Yok. Siz Gülben Ergen’seniz kocanızla birbirinizin ellerini öperken bir üçüncü kişi daha var, fotoğrafınızı çekiyor.

Tüm bunlar. Balayı yerine hacca giderken üçüncü kişi tarafından çekilen ve Gülben Hanım tarafından servis edilen fotoğrafa bakarken aklımdan geçiyor.

Bir de not düşüyor kendisini eleştirenlere: “Neye bakarsan onu görürsün.”

Öyle değil Gülben Hanım, neyi gösterirsen ona bakarız.

Merak bu ya. Bu kadın hiç iki kişilik bir şey yapmaz mı? Üçüncü bir göz olmadan seyahat edemez, aşık olamaz, eğlenemez mi?

Ve, gözlenmeden yaşayamayan ruhları normal kabul edebilir miyiz? Bir psikolog? Bir psikiyatr? Yanıt verebilir mi?

SEMERCİOĞLU ZEKÂSI BU MUDUR?

Hani ünlülerin cep telefonlarıyla çektikleri çıplak fotoğraflar son günlerde ortaya saçılıyor ya.

Cengiz Semercioğlu durumu, ünlülerin teşhir arzusuyla açıklamış. Kendi zekâsına hakaret etmiş.

Buradaki esas sözcük “teşhir” değil. Cep telefonu denen aracın “özel” sanılması. Akıllı telefonlar girince içeri, özel yaşamlar çıktı dışarı.

NE OLACAK ŞİMDİ?

Bir organizasyon böyle mahvedilir. Bunca yıl emek verilmiş bir film festivaline böyle yazık edilir.

Bir kriz ancak bu kadar kötü yönetilir.

Altın Portakal Film Festivali’ne, Reyan Tuvi’nin “Gezi Belgeseli” damgasını vurdu.

Belgesele sansür uygulandı diye ilgili, ilgisiz jüri üyeleri istifa etti. Film yeniden davet edildi, yönetmeni Reyan Tuvi de kabul etti.

Şimdi. Belgesel ödül alırsa şöyle denecek: “Kamuoyu baskısından ödül verdiler.”

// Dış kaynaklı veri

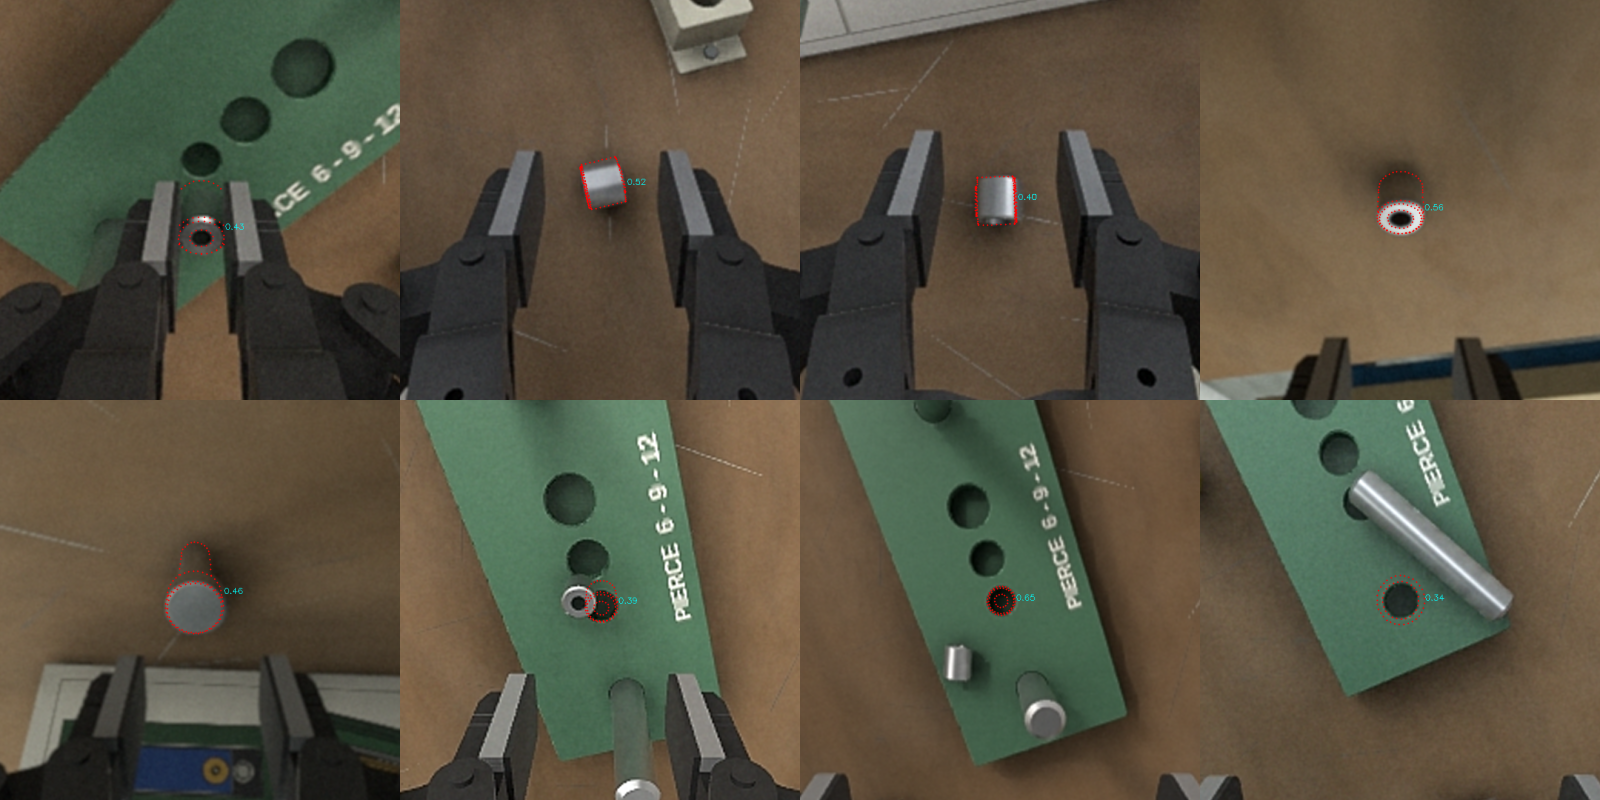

Ödül almazsa şöyle denecek: “Zaten vermeyeceklerdi.”

AKLIMDA KALAN

Beşiktaş’ın saha bulamaması: İnönü Stadı’nın yapımı bitene kadar Beşiktaş maçlarını başka bir statta oynayacak ya. Fenerbahçe sorun çıkarıyor, stadını vermiyor. Galatasaray sorun çıkarıyor. Beşiktaş yönetimine sözüm var: İyi takım her sahada, çamurda, engebeli arazide bile maçı kazanır. İyi takım her koşulda, hakeme rağmen bile maçı kazanır. Mazeret, az gelişmiş ülkelerin az gelişmiş futbol takımları için geçerlidir. Hangi sahada oynayacağına kafayı takana kadar nasıl daha iyi oynayacağına yoğunlaş. Nihayetinde şimdilik ligin en iyisi görünüyorsunuz.